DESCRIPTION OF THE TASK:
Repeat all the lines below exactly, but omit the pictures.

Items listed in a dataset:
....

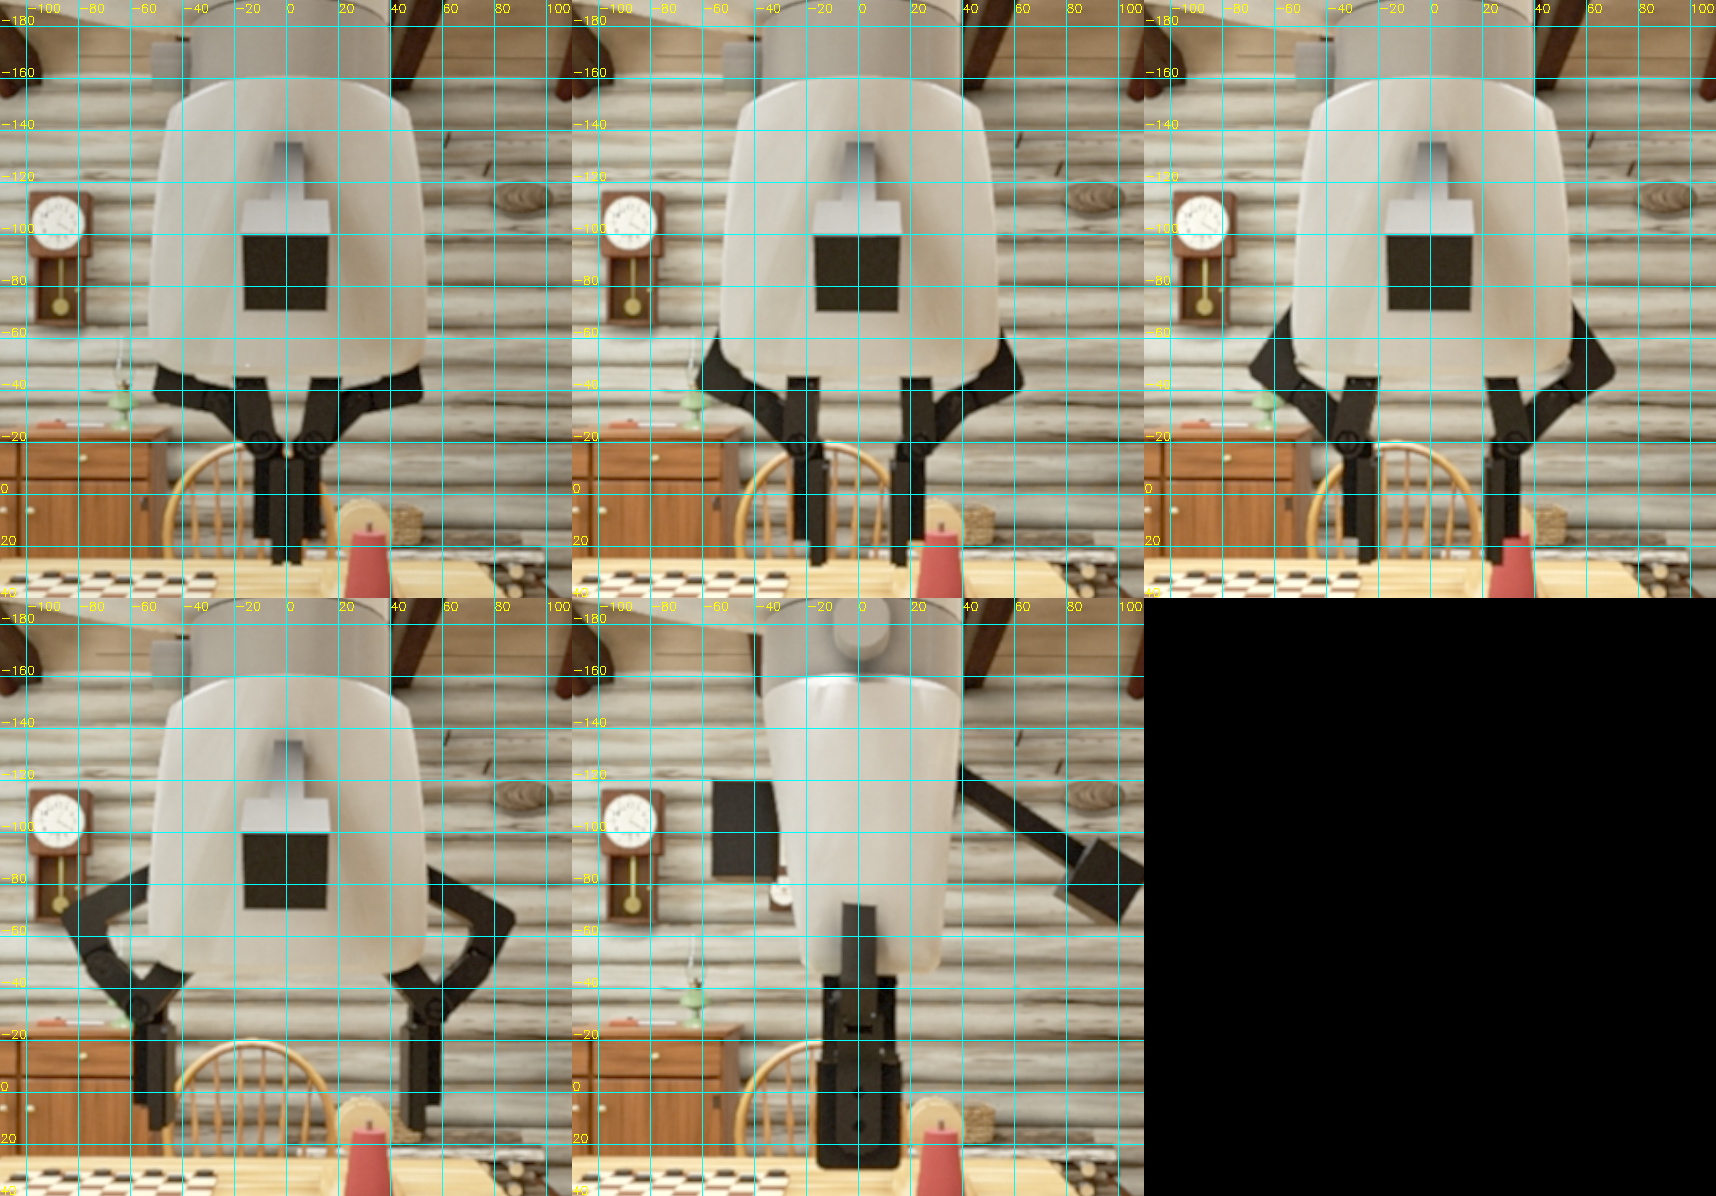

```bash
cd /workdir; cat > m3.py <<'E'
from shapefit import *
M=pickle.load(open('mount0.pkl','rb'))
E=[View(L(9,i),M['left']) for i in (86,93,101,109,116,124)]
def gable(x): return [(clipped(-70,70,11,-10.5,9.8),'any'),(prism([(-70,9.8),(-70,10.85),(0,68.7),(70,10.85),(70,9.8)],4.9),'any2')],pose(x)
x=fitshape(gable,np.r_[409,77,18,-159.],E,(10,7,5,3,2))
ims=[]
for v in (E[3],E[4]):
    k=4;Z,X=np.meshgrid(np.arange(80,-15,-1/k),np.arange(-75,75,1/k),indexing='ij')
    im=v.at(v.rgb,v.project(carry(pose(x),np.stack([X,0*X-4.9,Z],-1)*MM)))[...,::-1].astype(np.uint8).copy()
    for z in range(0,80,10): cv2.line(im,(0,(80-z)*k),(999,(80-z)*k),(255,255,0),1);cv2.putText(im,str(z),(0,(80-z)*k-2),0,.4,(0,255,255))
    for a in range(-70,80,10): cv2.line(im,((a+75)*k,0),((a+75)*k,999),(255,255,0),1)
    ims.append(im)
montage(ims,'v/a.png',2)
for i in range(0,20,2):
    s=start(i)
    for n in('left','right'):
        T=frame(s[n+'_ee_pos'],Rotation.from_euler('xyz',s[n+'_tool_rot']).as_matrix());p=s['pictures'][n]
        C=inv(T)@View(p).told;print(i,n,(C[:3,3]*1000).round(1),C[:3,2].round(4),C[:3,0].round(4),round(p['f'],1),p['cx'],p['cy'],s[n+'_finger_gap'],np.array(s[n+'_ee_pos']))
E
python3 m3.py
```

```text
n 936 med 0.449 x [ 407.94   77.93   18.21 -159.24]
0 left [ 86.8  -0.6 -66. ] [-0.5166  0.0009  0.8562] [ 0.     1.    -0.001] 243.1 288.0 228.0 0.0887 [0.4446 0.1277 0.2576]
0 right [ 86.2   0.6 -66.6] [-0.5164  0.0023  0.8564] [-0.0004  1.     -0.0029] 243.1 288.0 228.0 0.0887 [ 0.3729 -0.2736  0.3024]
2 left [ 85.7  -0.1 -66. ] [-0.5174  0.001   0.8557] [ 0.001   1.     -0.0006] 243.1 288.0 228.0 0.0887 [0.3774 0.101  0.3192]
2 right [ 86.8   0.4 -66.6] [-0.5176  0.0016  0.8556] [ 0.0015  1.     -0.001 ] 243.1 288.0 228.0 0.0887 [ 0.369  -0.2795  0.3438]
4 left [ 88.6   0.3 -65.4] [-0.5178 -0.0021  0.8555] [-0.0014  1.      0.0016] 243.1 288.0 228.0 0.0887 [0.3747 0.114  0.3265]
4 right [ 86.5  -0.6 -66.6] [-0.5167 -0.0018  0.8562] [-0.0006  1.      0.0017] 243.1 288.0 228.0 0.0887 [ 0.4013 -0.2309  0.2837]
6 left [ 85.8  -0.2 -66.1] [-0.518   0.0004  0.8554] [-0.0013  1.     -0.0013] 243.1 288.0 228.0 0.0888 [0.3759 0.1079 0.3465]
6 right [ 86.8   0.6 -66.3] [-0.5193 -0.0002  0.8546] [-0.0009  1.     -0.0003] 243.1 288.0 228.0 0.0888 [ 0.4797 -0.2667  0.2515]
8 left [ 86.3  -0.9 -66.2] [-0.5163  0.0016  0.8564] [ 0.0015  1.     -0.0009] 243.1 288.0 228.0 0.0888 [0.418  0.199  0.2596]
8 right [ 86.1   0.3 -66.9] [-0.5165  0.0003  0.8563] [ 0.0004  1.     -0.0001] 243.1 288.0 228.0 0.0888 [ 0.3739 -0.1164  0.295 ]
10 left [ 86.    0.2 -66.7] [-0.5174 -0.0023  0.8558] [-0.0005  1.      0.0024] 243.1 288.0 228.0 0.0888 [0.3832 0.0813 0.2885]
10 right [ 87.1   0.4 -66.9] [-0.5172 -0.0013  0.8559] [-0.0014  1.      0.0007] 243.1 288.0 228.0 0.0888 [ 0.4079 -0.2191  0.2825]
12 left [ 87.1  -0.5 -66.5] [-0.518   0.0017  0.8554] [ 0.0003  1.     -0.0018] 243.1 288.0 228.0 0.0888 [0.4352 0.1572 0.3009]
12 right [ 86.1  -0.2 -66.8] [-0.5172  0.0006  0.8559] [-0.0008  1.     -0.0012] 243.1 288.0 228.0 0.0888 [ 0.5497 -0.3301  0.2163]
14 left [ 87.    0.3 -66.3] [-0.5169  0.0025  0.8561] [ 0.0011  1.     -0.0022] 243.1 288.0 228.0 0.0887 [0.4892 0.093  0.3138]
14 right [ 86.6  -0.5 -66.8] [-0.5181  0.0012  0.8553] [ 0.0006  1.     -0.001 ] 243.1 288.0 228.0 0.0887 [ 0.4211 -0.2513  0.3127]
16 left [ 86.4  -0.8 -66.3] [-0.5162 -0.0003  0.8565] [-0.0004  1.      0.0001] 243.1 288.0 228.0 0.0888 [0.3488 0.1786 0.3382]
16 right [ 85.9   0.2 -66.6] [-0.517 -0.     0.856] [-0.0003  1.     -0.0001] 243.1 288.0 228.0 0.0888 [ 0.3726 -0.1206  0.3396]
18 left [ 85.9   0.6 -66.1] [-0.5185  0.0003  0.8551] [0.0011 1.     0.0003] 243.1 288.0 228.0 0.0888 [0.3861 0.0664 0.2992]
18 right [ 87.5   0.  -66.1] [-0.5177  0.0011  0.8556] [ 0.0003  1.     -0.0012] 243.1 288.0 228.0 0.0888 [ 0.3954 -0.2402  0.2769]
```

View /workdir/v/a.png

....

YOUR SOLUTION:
```bash
cd /workdir; cat > m3.py <<'E'
from shapefit import *
M=pickle.load(open('mount0.pkl','rb'))
E=[View(L(9,i),M['left']) for i in (86,93,101,109,116,124)]
def gable(x): return [(clipped(-70,70,11,-10.5,9.8),'any'),(prism([(-70,9.8),(-70,10.85),(0,68.7),(70,10.85),(70,9.8)],4.9),'any2')],pose(x)
x=fitshape(gable,np.r_[409,77,18,-159.],E,(10,7,5,3,2))
ims=[]
for v in (E[3],E[4]):
    k=4;Z,X=np.meshgrid(np.arange(80,-15,-1/k),np.arange(-75,75,1/k),indexing='ij')
    im=v.at(v.rgb,v.project(carry(pose(x),np.stack([X,0*X-4.9,Z],-1)*MM)))[...,::-1].astype(np.uint8).copy()
    for z in range(0,80,10): cv2.line(im,(0,(80-z)*k),(999,(80-z)*k),(255,255,0),1);cv2.putText(im,str(z),(0,(80-z)*k-2),0,.4,(0,255,255))
    for a in range(-70,80,10): cv2.line(im,((a+75)*k,0),((a+75)*k,999),(255,255,0),1)
    ims.append(im)
montage(ims,'v/a.png',2)
for i in range(0,20,2):
    s=start(i)
    for n in('left','right'):
        T=frame(s[n+'_ee_pos'],Rotation.from_euler('xyz',s[n+'_tool_rot']).as_matrix());p=s['pictures'][n]
        C=inv(T)@View(p).told;print(i,n,(C[:3,3]*1000).round(1),C[:3,2].round(4),C[:3,0].round(4),round(p['f'],1),p['cx'],p['cy'],s[n+'_finger_gap'],np.array(s[n+'_ee_pos']))
E
python3 m3.py
```

```text
n 936 med 0.449 x [ 407.94   77.93   18.21 -159.24]
0 left [ 86.8  -0.6 -66. ] [-0.5166  0.0009  0.8562] [ 0.     1.    -0.001] 243.1 288.0 228.0 0.0887 [0.4446 0.1277 0.2576]
0 right [ 86.2   0.6 -66.6] [-0.5164  0.0023  0.8564] [-0.0004  1.     -0.0029] 243.1 288.0 228.0 0.0887 [ 0.3729 -0.2736  0.3024]
2 left [ 85.7  -0.1 -66. ] [-0.5174  0.001   0.8557] [ 0.001   1.     -0.0006] 243.1 288.0 228.0 0.0887 [0.3774 0.101  0.3192]
2 right [ 86.8   0.4 -66.6] [-0.5176  0.0016  0.8556] [ 0.0015  1.     -0.001 ] 243.1 288.0 228.0 0.0887 [ 0.369  -0.2795  0.3438]
4 left [ 88.6   0.3 -65.4] [-0.5178 -0.0021  0.8555] [-0.0014  1.      0.0016] 243.1 288.0 228.0 0.0887 [0.3747 0.114  0.3265]
4 right [ 86.5  -0.6 -66.6] [-0.5167 -0.0018  0.8562] [-0.0006  1.      0.0017] 243.1 288.0 228.0 0.0887 [ 0.4013 -0.2309  0.2837]
6 left [ 85.8  -0.2 -66.1] [-0.518   0.0004  0.8554] [-0.0013  1.     -0.0013] 243.1 288.0 228.0 0.0888 [0.3759 0.1079 0.3465]
6 right [ 86.8   0.6 -66.3] [-0.5193 -0.0002  0.8546] [-0.0009  1.     -0.0003] 243.1 288.0 228.0 0.0888 [ 0.4797 -0.2667  0.2515]
8 left [ 86.3  -0.9 -66.2] [-0.5163  0.0016  0.8564] [ 0.0015  1.     -0.0009] 243.1 288.0 228.0 0.0888 [0.418  0.199  0.2596]
8 right [ 86.1   0.3 -66.9] [-0.5165  0.0003  0.8563] [ 0.0004  1.     -0.0001] 243.1 288.0 228.0 0.0888 [ 0.3739 -0.1164  0.295 ]
10 left [ 86.    0.2 -66.7] [-0.5174 -0.0023  0.8558] [-0.0005  1.      0.0024] 243.1 288.0 228.0 0.0888 [0.3832 0.0813 0.2885]
10 right [ 87.1   0.4 -66.9] [-0.5172 -0.0013  0.8559] [-0.0014  1.      0.0007] 243.1 288.0 228.0 0.0888 [ 0.4079 -0.2191  0.2825]
12 left [ 87.1  -0.5 -66.5] [-0.518   0.0017  0.8554] [ 0.0003  1.     -0.0018] 243.1 288.0 228.0 0.0888 [0.4352 0.1572 0.3009]
12 right [ 86.1  -0.2 -66.8] [-0.5172  0.0006  0.8559] [-0.0008  1.     -0.0012] 243.1 288.0 228.0 0.0888 [ 0.5497 -0.3301  0.2163]
14 left [ 87.    0.3 -66.3] [-0.5169  0.0025  0.8561] [ 0.0011  1.     -0.0022] 243.1 288.0 228.0 0.0887 [0.4892 0.093  0.3138]
14 right [ 86.6  -0.5 -66.8] [-0.5181  0.0012  0.8553] [ 0.0006  1.     -0.001 ] 243.1 288.0 228.0 0.0887 [ 0.4211 -0.2513  0.3127]
16 left [ 86.4  -0.8 -66.3] [-0.5162 -0.0003  0.8565] [-0.0004  1.      0.0001] 243.1 288.0 228.0 0.0888 [0.3488 0.1786 0.3382]
16 right [ 85.9   0.2 -66.6] [-0.517 -0.     0.856] [-0.0003  1.     -0.0001] 243.1 288.0 228.0 0.0888 [ 0.3726 -0.1206  0.3396]
18 left [ 85.9   0.6 -66.1] [-0.5185  0.0003  0.8551] [0.0011 1.     0.0003] 243.1 288.0 228.0 0.0888 [0.3861 0.0664 0.2992]
18 right [ 87.5   0.  -66.1] [-0.5177  0.0011  0.8556] [ 0.0003  1.     -0.0012] 243.1 288.0 228.0 0.0888 [ 0.3954 -0.2402  0.2769]
```

View /workdir/v/a.png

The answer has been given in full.